Comment Re:Comparative Advantage... (Score 1) 598

American icons like the F-150 and Silverado don't even make the list, so people buying trucks from Ford or GM thinking they're supporting America really aren't, they'd be better off buying a Toyota Tundra.

In all fairness, the F-150 was at the top of that list from 2004-2008. The Silverado used to be fairly high on the list as well.

Comment Re:meanwhile... (Score 1) 140

This is only true if the money taken would not have been put to more useful purposes had it not been taken. You can't say if it would have been or not, but you're told to trust the 'superhuman dictator' to make better decisions than everybody else.

You can certainly look at the portion of our resources that leave the country. Based on that you can come up with a pretty good estimate of how much would have been spend in the US versus outside the US.

Also, if people simply had a bunch more money what would really happen is inflation. Take a look at the housing bubble.
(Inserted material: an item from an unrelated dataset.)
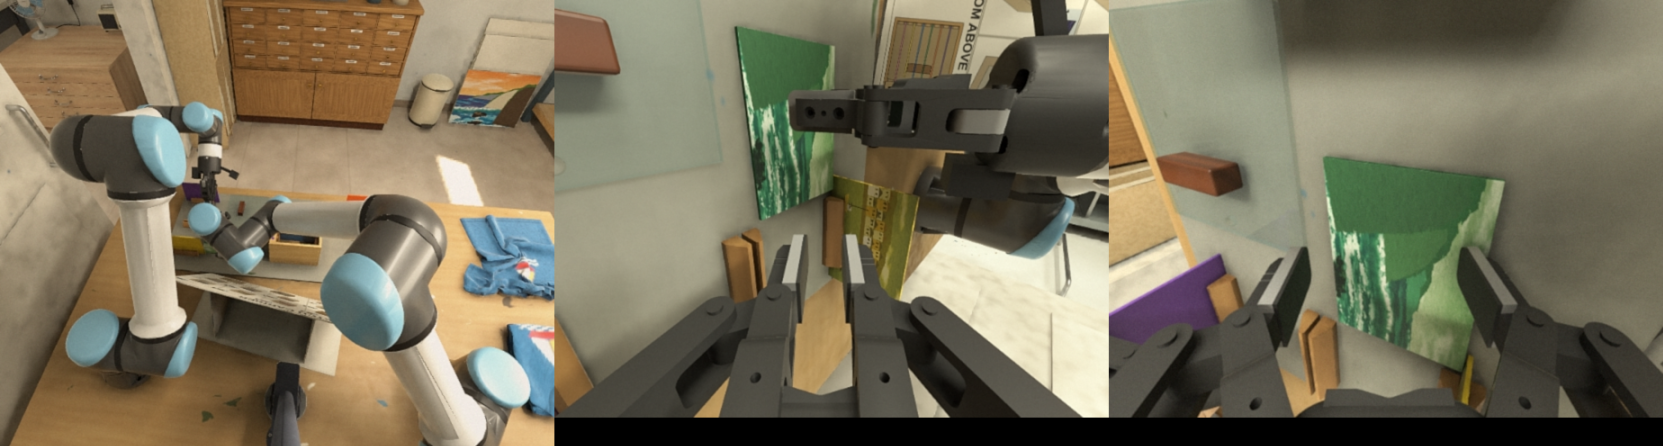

Large low-interest loans were easy to get so people were willing to pay more for housing. Now that loans are harder to get the price of housing is dropping. Similarly, someone with a bunch more money won't think much of paying $30 where they would have previously hesitated to pay $20.

Comment Re:Yeah, right. (Score 1) 937

I believe that 1hp is about equal to .75KW so you would probably want one in the 200 KW to 300 KW range since that would put you between in the 275 to 400hp range.

Horsepower affects how fast a car can go and still maintain its speed. There is a correlation between horsepower and torque. Cars with that kind of horsepower have it, not for the horsepower, but for the torque. It is torque that allows a vehicle to accelerate quickly. Electric motors have tremendous torque at every speed. So, if the nuclear plant is driving an electric motor you just need enough power to overcome wind and rolling resistance.

Comment Re:Magic Formula (Score 1) 294

"Drillers say they would like to keep the exact formula of the chemicals they use secret because it represents a competitive advantage"

They want to keep the formula secret to protect their legislative advantage. If people knew what they were putting into the ground the EPA would shut them down before they get a foothold big enough for everyone to cry about jobs when we try to shut them down.

Comment Re:Nowhere does the ruling say "hacking" (Score 1) 317

Organizations routinely do the exact same thing with politicians. They set up servers which can fax or email a politician then ask millions of people to use the service to contact their representatives. It would not surprise me at all if the same organizations use auto-dialing services in their lobbying efforts as well. To top it off they also swamp politicians with snail mail.

While the court claims the issue was the volume of the communications and not the content. I argue that it absolutely was the content. If the union had advertised the services of the business and created the same volume of email from serious customers the business would have immediately increased the capacity of their inboxes. They would not have claimed a violation of the CFAA.

The key issue in this case is intent. The case has not gone to trial yet so the court ruled entirely on whether or not the alleged actions were sufficient to prove intent. According to the court, asking people to "fight back" by sending email and calling the company proves intent to cause harm.